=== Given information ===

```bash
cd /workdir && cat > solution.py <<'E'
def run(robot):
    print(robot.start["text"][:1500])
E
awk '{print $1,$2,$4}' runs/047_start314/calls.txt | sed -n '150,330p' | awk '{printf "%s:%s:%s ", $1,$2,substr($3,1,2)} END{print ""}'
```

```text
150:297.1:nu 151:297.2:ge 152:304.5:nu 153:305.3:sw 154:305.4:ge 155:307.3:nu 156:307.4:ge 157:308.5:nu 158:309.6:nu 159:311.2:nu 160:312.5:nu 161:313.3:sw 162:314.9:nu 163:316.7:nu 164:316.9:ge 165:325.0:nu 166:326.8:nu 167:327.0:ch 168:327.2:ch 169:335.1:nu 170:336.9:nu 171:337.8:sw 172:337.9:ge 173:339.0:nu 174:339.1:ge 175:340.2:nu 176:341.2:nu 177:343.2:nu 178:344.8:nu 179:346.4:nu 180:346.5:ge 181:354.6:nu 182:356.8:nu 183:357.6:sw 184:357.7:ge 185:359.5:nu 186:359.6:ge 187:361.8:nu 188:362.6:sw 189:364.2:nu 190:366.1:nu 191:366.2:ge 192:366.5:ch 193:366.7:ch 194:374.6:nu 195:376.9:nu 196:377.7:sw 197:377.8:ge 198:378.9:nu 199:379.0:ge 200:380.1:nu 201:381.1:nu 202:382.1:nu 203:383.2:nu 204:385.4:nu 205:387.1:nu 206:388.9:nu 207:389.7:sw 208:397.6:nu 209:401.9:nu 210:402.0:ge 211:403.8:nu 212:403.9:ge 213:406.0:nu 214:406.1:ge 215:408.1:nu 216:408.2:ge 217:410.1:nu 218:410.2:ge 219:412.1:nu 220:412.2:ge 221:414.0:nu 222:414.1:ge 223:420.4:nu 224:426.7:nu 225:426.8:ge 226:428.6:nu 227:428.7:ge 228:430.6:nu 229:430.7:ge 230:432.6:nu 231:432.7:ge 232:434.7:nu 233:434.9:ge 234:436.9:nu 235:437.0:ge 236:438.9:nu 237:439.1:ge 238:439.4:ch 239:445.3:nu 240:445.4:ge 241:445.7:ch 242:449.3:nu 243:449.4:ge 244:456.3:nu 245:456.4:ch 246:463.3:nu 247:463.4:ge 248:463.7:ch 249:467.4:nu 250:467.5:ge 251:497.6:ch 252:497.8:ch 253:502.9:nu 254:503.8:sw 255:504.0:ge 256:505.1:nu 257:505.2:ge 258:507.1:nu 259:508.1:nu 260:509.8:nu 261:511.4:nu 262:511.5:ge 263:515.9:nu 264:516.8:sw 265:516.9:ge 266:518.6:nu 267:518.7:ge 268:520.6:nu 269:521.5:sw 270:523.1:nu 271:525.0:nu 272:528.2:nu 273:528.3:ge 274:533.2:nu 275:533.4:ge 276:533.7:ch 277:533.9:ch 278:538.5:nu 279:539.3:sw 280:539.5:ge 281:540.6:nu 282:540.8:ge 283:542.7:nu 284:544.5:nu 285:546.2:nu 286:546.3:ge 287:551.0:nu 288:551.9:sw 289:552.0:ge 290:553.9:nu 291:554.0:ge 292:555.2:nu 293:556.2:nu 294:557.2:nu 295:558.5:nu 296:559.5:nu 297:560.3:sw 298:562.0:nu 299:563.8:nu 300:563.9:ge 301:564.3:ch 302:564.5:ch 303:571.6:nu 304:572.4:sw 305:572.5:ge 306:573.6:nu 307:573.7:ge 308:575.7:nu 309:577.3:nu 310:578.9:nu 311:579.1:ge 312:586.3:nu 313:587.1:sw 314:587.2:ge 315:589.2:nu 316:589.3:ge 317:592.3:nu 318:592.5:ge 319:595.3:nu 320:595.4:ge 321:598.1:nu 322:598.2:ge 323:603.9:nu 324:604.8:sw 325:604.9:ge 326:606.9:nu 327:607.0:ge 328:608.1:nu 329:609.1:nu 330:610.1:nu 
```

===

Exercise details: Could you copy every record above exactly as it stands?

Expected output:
```bash
cd /workdir && cat > solution.py <<'E'
def run(robot):
    print(robot.start["text"][:1500])
E
awk '{print $1,$2,$4}' runs/047_start314/calls.txt | sed -n '150,330p' | awk '{printf "%s:%s:%s ", $1,$2,substr($3,1,2)} END{print ""}'
```

```text
150:297.1:nu 151:297.2:ge 152:304.5:nu 153:305.3:sw 154:305.4:ge 155:307.3:nu 156:307.4:ge 157:308.5:nu 158:309.6:nu 159:311.2:nu 160:312.5:nu 161:313.3:sw 162:314.9:nu 163:316.7:nu 164:316.9:ge 165:325.0:nu 166:326.8:nu 167:327.0:ch 168:327.2:ch 169:335.1:nu 170:336.9:nu 171:337.8:sw 172:337.9:ge 173:339.0:nu 174:339.1:ge 175:340.2:nu 176:341.2:nu 177:343.2:nu 178:344.8:nu 179:346.4:nu 180:346.5:ge 181:354.6:nu 182:356.8:nu 183:357.6:sw 184:357.7:ge 185:359.5:nu 186:359.6:ge 187:361.8:nu 188:362.6:sw 189:364.2:nu 190:366.1:nu 191:366.2:ge 192:366.5:ch 193:366.7:ch 194:374.6:nu 195:376.9:nu 196:377.7:sw 197:377.8:ge 198:378.9:nu 199:379.0:ge 200:380.1:nu 201:381.1:nu 202:382.1:nu 203:383.2:nu 204:385.4:nu 205:387.1:nu 206:388.9:nu 207:389.7:sw 208:397.6:nu 209:401.9:nu 210:402.0:ge 211:403.8:nu 212:403.9:ge 213:406.0:nu 214:406.1:ge 215:408.1:nu 216:408.2:ge 217:410.1:nu 218:410.2:ge 219:412.1:nu 220:412.2:ge 221:414.0:nu 222:414.1:ge 223:420.4:nu 224:426.7:nu 225:426.8:ge 226:428.6:nu 227:428.7:ge 228:430.6:nu 229:430.7:ge 230:432.6:nu 231:432.7:ge 232:434.7:nu 233:434.9:ge 234:436.9:nu 235:437.0:ge 236:438.9:nu 237:439.1:ge 238:439.4:ch 239:445.3:nu 240:445.4:ge 241:445.7:ch 242:449.3:nu 243:449.4:ge 244:456.3:nu 245:456.4:ch 246:463.3:nu 247:463.4:ge 248:463.7:ch 249:467.4:nu 250:467.5:ge 251:497.6:ch 252:497.8:ch 253:502.9:nu 254:503.8:sw 255:504.0:ge 256:505.1:nu 257:505.2:ge 258:507.1:nu 259:508.1:nu 260:509.8:nu 261:511.4:nu 262:511.5:ge 263:515.9:nu 264:516.8:sw 265:516.9:ge 266:518.6:nu 267:518.7:ge 268:520.6:nu 269:521.5:sw 270:523.1:nu 271:525.0:nu 272:528.2:nu 273:528.3:ge 274:533.2:nu 275:533.4:ge 276:533.7:ch 277:533.9:ch 278:538.5:nu 279:539.3:sw 280:539.5:ge 281:540.6:nu 282:540.8:ge 283:542.7:nu 284:544.5:nu 285:546.2:nu 286:546.3:ge 287:551.0:nu 288:551.9:sw 289:552.0:ge 290:553.9:nu 291:554.0:ge 292:555.2:nu 293:556.2:nu 294:557.2:nu 295:558.5:nu 296:559.5:nu 297:560.3:sw 298:562.0:nu 299:563.8:nu 300:563.9:ge 301:564.3:ch 302:564.5:ch 303:571.6:nu 304:572.4:sw 305:572.5:ge 306:573.6:nu 307:573.7:ge 308:575.7:nu 309:577.3:nu 310:578.9:nu 311:579.1:ge 312:586.3:nu 313:587.1:sw 314:587.2:ge 315:589.2:nu 316:589.3:ge 317:592.3:nu 318:592.5:ge 319:595.3:nu 320:595.4:ge 321:598.1:nu 322:598.2:ge 323:603.9:nu 324:604.8:sw 325:604.9:ge 326:606.9:nu 327:607.0:ge 328:608.1:nu 329:609.1:nu 330:610.1:nu 
```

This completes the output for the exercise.